When I first heard this, I couldn’t believe it. I didn’t see a discrepancy between the races of the characters or the races in the movie, and I didn’t understand why it mattered at all.
But there were those that were outraged, writing “how in the world are they going to make Rue a freakin black b**** in the movie?!? Lolol not to be racist buuuuut…I’m angry now” or “Kk call me racist but when I found out rue was black her death wasn’t as sad.”
This is where I became outraged. I didn’t understand how people could honestly feel or say these things, but I discounted it as stupidity and racism that wasn’t worth my attention. But then I saw the movie a second time.
I cry at books and movies all the time, so I wasn’t surprised to feel a few teardrops when I watched the spear go through Rue’s heart and saw Katniss sing her to ‘sleep.’ But when I watched this scene for the second time, I couldn’t stop sobbing.
The idea that people could hate this scene simply because of Rue’s race, that the sight of a child being murdered wouldn’t strike them as sad if the child was black—even if the movie was fictional, the hatred was real, and living in a world with that hatred felt unbearable.
Before the Charleston shooting, that moment was one of the closest I’ve felt to the sense of despair and hopelessness that comes when you learn about unwavering and inexplicable hatred.
But that was the day I began writing the first chapter of my current novel, The Keepers. I was determined to write an incredible YA story, with adventure and imagination like nothing people had ever experienced. And my protagonist was going to black.
And you know what? It wouldn’t matter.
Because when you have a good story, it doesn’t matter who the story is about. If you have a good story, there will be people who are dying to read it and studios that are dying to produce it.
Any person who doesn’t want to read or see a story with characters who are different from them will have to get over it or miss out on the story of a lifetime.
So that is why I write. The dream is the same, but the purpose is different. It isn’t fame or success; it is a burning passion to tell a story about someone who is different and to force readers to fall in love with what is different from them.
It's the thought that one day a little girl might be able to walk into the library and see a protagonist that actually looks like her. It’s the idea that maybe someone who grows up around people who don’t look like him might like the story enough to think twice before resorting to unwavering hatred.
So when I read the names and stories of those innocent people who were massacred out of hate, I write. I write this post. And I open The Keepers to continue rewriting that.
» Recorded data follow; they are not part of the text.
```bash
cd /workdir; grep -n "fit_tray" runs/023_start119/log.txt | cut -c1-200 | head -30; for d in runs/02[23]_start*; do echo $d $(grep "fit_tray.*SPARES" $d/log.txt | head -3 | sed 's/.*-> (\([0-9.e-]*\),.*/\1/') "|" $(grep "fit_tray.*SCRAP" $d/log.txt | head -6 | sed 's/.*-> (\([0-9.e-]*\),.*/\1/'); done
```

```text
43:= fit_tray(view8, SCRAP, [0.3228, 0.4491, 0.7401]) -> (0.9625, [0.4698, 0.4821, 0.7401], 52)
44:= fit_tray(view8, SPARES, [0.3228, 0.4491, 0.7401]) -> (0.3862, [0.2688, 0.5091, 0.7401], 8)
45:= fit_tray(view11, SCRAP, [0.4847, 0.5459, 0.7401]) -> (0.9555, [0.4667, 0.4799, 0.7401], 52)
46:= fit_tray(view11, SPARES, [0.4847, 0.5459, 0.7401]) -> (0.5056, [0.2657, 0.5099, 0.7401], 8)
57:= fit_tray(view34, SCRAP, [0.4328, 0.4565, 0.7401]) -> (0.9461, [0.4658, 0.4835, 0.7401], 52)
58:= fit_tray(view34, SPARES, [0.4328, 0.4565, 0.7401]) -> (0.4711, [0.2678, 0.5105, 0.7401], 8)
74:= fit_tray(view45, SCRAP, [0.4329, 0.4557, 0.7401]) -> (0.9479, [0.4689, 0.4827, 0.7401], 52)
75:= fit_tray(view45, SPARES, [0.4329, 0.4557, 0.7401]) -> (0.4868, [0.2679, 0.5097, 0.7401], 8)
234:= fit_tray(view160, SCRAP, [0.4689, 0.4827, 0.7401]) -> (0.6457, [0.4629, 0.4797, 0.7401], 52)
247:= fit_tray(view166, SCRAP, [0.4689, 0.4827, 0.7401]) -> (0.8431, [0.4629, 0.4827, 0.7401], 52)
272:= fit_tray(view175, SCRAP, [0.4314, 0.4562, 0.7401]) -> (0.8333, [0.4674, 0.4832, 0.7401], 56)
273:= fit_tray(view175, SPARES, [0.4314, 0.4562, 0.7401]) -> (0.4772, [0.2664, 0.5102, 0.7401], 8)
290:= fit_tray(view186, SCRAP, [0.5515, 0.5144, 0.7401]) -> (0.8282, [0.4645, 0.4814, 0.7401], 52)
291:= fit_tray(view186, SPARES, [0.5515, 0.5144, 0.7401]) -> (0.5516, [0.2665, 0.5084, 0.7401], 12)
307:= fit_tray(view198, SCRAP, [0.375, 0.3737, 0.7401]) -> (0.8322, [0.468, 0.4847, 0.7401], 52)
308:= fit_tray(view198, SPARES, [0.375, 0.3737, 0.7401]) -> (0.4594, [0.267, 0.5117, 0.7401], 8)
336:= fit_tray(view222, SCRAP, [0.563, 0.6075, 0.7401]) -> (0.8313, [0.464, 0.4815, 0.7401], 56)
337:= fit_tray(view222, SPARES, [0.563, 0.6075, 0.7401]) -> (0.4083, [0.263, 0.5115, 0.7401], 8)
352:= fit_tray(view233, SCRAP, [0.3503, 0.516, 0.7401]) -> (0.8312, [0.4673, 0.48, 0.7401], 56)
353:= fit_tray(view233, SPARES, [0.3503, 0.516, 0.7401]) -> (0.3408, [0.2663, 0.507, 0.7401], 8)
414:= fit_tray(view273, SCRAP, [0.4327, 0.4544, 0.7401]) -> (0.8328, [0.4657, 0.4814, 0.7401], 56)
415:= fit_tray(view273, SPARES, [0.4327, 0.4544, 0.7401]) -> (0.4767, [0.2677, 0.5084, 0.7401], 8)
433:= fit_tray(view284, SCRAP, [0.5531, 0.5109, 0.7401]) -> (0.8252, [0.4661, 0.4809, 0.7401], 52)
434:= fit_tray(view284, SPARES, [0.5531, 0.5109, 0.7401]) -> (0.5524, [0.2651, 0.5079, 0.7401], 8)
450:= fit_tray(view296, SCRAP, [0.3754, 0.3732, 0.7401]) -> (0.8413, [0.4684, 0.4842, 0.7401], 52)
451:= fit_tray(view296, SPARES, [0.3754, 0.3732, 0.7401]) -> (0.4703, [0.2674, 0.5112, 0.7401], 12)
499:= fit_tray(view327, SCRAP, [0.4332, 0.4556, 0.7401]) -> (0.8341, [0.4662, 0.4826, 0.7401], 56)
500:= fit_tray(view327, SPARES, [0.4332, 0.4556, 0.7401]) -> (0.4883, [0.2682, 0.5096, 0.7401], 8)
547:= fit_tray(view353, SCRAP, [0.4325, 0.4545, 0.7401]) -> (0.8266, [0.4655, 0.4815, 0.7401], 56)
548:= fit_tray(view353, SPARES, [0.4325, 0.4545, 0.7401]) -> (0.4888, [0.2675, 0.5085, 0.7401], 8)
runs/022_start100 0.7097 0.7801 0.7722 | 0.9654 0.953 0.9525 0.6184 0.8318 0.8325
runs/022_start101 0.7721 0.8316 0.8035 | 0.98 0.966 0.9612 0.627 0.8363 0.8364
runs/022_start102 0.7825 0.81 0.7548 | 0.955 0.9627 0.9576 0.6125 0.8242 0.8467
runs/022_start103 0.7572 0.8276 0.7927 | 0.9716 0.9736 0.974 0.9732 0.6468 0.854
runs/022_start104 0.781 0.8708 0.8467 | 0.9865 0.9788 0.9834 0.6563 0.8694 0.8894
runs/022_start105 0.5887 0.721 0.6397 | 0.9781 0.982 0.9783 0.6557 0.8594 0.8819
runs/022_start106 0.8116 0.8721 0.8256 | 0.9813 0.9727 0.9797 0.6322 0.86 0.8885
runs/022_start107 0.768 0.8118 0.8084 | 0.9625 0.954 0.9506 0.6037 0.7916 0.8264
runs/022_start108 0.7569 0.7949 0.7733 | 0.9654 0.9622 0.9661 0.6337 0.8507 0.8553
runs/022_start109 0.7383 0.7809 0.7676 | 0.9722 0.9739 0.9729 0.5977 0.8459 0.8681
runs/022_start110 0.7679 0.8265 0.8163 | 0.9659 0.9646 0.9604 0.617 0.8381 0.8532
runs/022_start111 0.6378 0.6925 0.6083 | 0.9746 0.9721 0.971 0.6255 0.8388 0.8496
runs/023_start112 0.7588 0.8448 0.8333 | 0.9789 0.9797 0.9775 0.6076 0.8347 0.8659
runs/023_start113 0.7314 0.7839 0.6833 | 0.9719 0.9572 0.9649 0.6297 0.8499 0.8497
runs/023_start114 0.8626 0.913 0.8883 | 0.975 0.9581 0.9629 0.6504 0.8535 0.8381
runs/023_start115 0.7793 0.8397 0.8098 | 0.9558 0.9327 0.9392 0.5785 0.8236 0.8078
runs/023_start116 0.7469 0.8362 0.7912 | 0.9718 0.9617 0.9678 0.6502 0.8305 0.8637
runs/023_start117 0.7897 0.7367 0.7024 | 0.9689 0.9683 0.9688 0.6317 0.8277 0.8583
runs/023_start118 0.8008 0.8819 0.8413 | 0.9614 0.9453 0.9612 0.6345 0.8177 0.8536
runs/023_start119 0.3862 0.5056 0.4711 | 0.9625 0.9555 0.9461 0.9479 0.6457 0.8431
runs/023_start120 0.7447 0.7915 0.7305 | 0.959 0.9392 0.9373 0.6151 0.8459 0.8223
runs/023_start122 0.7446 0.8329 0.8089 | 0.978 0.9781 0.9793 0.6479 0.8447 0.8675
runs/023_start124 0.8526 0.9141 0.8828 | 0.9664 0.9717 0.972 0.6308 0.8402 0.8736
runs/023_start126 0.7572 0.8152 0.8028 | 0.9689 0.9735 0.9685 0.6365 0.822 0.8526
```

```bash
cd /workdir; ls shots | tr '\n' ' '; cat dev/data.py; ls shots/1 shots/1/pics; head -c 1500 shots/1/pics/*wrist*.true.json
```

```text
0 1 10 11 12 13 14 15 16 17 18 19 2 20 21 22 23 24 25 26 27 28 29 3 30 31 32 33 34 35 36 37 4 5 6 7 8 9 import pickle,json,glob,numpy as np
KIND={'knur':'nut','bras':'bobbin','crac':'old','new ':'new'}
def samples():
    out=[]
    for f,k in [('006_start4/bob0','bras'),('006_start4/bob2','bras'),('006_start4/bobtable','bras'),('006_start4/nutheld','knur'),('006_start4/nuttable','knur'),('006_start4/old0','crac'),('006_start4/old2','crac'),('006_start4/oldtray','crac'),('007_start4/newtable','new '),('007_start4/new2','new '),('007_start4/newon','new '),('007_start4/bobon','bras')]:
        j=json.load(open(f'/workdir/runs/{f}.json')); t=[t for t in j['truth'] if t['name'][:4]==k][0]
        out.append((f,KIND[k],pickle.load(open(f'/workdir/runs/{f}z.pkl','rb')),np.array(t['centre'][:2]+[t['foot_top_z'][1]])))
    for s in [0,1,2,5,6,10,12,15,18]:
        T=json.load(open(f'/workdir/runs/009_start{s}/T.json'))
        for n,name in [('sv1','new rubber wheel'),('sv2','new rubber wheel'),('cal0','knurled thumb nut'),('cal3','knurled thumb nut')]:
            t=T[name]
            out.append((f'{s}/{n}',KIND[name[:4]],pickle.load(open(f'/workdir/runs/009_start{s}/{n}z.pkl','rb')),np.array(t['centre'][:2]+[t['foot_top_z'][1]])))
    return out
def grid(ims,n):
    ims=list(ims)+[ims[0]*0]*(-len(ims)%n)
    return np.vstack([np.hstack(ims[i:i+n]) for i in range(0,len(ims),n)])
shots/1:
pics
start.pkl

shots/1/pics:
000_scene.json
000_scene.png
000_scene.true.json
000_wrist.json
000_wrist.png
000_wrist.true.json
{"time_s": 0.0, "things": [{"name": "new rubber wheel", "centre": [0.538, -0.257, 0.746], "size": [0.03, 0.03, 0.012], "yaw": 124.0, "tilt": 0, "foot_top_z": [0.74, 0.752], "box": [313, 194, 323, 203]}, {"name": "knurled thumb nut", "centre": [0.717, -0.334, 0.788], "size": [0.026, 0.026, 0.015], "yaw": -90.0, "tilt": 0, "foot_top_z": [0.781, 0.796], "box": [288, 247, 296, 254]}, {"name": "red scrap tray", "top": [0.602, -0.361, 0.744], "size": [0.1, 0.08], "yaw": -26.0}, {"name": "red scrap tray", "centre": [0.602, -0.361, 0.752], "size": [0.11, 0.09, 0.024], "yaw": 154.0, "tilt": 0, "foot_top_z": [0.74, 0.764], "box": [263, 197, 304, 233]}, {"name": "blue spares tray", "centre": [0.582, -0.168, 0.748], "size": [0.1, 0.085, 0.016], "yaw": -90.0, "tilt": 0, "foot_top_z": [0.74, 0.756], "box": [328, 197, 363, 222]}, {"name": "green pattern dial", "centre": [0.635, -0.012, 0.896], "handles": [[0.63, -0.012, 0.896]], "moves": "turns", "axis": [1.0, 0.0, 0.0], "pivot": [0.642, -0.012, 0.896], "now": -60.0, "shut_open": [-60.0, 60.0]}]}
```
Writers, if you’ve stuck with me up until this point, here is the advice for you. We do not live in a perfect world and that means at some point in your life, you have been hurt by someone else because of your race, gender, religion, sexual orientation, weight, beliefs, values, or etc. because there are always those who will attack those who are different.
These attacks are painful, but they give you a story or a point of view that others don’t have. As a writer it is not only in your best interest to share this unique point of view, it is your obligation.
Maybe you’re not a heart surgeon or a fireman, but if you can bring a reader into another person’s mind, show them your character’s point of view, you create empathy.
You contribute to a world of people trying to understand other people, you help build a generation that hasn’t yet learned to hate anybody who is different from them.
So I don’t care if you’re writing the next Great Gatsby or Harry Potter series. Write a story that matters to you, a story that only you can write. It will give you the drive to actually finish the novel, and it will be something unique that no other author could create.